This story originally appeared on the Cockrell School of Engineering Web site.
Breast cancer affects nearly one out of eight American women during their lifetime. Of those women, around 40 percent undergo more than one surgery to remove malignant breast tissue.
Dr. John Zhang wants to change these odds — and his solution includes biopsy-free examinations and real-time pathology imaging during surgery.
“Cancer is the top disease that is killing people,” said Zhang, a professor in the Department of Biomedical Engineering at the Cockrell School. “And right now, we know biopsy is the standard. Doctors are removing tumors in the breast without having anything to tell them if the whole tumor has been removed … patients wait through a 24-hour time cycle to learn whether the cancer tumor is still there.”
Zhang’s new technology eliminates the wait.
He has developed a new technology that acts like a GPS device for cancer surgeons. The instrument guides doctors during surgery, enabling them to see in real time whether all of the cancerous tissue has been removed.

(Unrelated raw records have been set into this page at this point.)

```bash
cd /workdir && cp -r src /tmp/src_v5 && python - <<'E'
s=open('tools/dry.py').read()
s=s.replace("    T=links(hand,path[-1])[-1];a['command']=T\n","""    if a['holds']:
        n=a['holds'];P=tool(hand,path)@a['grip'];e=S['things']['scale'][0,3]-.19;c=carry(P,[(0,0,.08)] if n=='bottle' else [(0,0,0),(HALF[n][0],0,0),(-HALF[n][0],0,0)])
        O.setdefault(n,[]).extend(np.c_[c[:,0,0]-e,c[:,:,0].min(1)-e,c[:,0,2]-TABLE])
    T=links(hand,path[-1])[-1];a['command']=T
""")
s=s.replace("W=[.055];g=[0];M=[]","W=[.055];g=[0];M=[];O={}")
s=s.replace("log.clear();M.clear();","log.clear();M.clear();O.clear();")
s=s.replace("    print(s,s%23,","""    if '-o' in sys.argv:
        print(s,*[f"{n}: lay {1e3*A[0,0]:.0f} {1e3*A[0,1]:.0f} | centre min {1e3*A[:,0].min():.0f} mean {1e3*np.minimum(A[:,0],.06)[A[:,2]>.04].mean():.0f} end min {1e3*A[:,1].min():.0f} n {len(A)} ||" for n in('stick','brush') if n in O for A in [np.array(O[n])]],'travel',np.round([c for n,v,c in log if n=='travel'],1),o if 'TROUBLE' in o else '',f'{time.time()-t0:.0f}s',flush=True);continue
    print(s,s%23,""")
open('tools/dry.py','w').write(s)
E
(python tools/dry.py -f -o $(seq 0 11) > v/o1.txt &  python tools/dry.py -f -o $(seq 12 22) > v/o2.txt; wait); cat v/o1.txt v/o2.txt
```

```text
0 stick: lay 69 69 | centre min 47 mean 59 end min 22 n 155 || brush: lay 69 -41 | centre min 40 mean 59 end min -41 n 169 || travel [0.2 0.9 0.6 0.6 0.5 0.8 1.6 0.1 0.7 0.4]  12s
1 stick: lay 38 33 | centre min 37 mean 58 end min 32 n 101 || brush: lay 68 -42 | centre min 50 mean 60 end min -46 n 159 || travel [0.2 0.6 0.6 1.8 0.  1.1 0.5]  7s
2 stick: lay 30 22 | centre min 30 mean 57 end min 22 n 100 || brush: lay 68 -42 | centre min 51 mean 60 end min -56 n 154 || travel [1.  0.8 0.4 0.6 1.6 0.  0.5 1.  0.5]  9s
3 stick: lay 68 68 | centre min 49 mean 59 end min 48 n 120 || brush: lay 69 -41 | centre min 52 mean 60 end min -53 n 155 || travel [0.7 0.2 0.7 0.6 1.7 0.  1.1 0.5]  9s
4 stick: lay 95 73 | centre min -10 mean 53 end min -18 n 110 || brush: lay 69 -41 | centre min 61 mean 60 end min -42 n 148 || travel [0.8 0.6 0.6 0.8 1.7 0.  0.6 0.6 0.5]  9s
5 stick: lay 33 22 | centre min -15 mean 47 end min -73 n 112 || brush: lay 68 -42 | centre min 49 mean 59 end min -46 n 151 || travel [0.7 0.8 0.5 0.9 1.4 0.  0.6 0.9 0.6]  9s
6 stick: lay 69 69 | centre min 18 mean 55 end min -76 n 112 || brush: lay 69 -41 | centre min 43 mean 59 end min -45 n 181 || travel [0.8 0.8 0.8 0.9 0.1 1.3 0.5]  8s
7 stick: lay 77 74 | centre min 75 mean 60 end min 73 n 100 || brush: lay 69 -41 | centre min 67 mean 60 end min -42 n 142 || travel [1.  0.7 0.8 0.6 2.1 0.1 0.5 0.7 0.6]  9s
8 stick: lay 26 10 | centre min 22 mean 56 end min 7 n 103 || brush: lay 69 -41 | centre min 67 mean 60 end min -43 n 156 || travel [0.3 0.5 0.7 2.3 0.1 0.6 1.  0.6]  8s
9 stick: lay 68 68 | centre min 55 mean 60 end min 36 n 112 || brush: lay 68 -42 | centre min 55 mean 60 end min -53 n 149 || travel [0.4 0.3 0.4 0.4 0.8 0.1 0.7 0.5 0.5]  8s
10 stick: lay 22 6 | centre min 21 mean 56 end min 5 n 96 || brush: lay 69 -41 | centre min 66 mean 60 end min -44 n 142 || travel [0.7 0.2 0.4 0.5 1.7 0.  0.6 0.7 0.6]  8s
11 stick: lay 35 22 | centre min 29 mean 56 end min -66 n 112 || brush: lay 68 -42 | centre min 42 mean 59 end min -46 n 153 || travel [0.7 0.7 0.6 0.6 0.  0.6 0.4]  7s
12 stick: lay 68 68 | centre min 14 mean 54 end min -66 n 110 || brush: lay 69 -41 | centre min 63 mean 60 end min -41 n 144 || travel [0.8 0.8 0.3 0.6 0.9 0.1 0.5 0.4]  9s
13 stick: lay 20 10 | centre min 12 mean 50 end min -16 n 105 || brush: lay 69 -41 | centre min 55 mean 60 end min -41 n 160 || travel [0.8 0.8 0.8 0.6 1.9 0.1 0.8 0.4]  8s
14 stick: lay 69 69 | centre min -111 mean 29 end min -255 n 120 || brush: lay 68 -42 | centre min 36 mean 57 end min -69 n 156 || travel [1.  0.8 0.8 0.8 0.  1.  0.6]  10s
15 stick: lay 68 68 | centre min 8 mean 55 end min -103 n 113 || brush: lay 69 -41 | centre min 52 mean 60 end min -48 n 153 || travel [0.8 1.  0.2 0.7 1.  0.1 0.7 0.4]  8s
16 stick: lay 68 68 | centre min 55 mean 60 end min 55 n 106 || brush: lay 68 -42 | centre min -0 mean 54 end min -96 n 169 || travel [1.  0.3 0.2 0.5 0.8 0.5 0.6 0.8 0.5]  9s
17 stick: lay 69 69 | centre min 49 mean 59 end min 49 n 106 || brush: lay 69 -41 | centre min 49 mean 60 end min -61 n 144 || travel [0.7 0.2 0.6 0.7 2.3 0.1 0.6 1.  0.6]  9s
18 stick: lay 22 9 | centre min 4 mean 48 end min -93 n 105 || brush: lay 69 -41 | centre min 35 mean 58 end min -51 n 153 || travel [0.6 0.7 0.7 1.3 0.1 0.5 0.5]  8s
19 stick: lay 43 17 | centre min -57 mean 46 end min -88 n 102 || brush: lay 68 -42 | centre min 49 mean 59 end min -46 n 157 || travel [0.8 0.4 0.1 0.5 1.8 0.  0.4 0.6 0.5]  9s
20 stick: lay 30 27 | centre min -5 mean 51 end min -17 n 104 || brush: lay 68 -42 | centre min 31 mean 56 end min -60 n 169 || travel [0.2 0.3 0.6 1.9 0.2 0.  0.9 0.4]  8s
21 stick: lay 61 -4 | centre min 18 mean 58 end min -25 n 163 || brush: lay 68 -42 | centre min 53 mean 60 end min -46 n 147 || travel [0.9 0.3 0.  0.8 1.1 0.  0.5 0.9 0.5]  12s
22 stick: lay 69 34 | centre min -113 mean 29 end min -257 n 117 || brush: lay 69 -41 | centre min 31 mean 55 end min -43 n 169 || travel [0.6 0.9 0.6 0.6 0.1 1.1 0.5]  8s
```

According to Zhang, the key innovation behind the technology is a micro-electro-mechanical system (MEMS) laser scanner. This handheld device — which uses a microchip that was created in his lab — generates real-time 3-D images of surface cell tissue, or more technically, ‘confocal images of epithelial tissue.’
While confocal imaging has been around for a few decades, miniaturized confocal imaging devices — such as the handheld one Zhang has developed with his laser microchip technology — are something new.
The main method to generate confocal images is to use a large-scale microscope that costs more than $1 million and requires a biopsy from the patient.
In contrast, Zhang’s technology “brings the microscope to the patient, not the tissue to the microscope.”
“Fundamentally, this chip would enable a new platform that integrates very small and cost effective components replacing the large device,” he said.
Zhang started researching real-time imaging devices for early cancer detection in 2006, and has continued to receive funding from the National Science Foundation, National Institute of Health (NIH), National Instruments and others.
“I think that it’s really important for the technologies developed at top engineering schools to make an impact on society,” he said. “We are using federal support and tax dollars, so we should work very hard to improve the quality of life. I really want to bring research to society.”
Recently, Zhang received nearly $1 million from NIH’s National Cancer Institute to fund his research initiatives over the next three years. Collaborators include Dr. Kostia Sokolov, adjunct associate professor of biomedical engineering, and Drs. Eugene Frenkel and Jonathan Uhr, professors of internal medicine and radiology at UT Southwestern Medical Center in Dallas.
The team also includes biomedical engineering graduate student Youmin Wang and undergraduate student Milan Raj.
“We have very talented students and they want to solve societal problems and conquer cancer,” Zhang said. “We do this discovery every day in the lab and that is part of the learning and the education — the knowledge moving forward.”
This forward momentum inspired Zhang to license his microchip technology with the university’s Office of Technology Commercialization, and create a spin-off company called NanoLite Systems Inc. The company was co-founded with Ting Shen who received her Ph.D. from Stanford University and later worked for McKinsey & Co. and Cisco Systems, but left to become CEO of NanoLite.
“If we can take this [technology] to market and reduce that redo rate for cancer surgery by just a few percent, we are moving the needle in a lot of people’s lives,” Shen said.
Shen was immediately inspired by Zhang’s research and the impact it could have on breast cancer detection, noting she has had close friends and family diagnosed with cancer.
“I’ve heard real life stories from patients — they anxiously await the call from the doctor to see if they are cancer free now. It’s emotionally and physically painful,” she said. “If we have the technology to develop cancer imaging devices that enable doctors to see better — to see cancer in real time during surgery — then they can remove the cancer much better.”
NanoLite Systems is currently working with the Austin Technology Incubator to help commercialize the technology and propel the company’s success. Shen recently presented the business plan at the Texas Venture Labs Expo during Venture Week.
“This technology started here at UT Austin and we will contribute to the vision to conquer cancer, in Texas [and] in Austin,” Zhang said. “If we aren’t doing it here, somewhere else will.”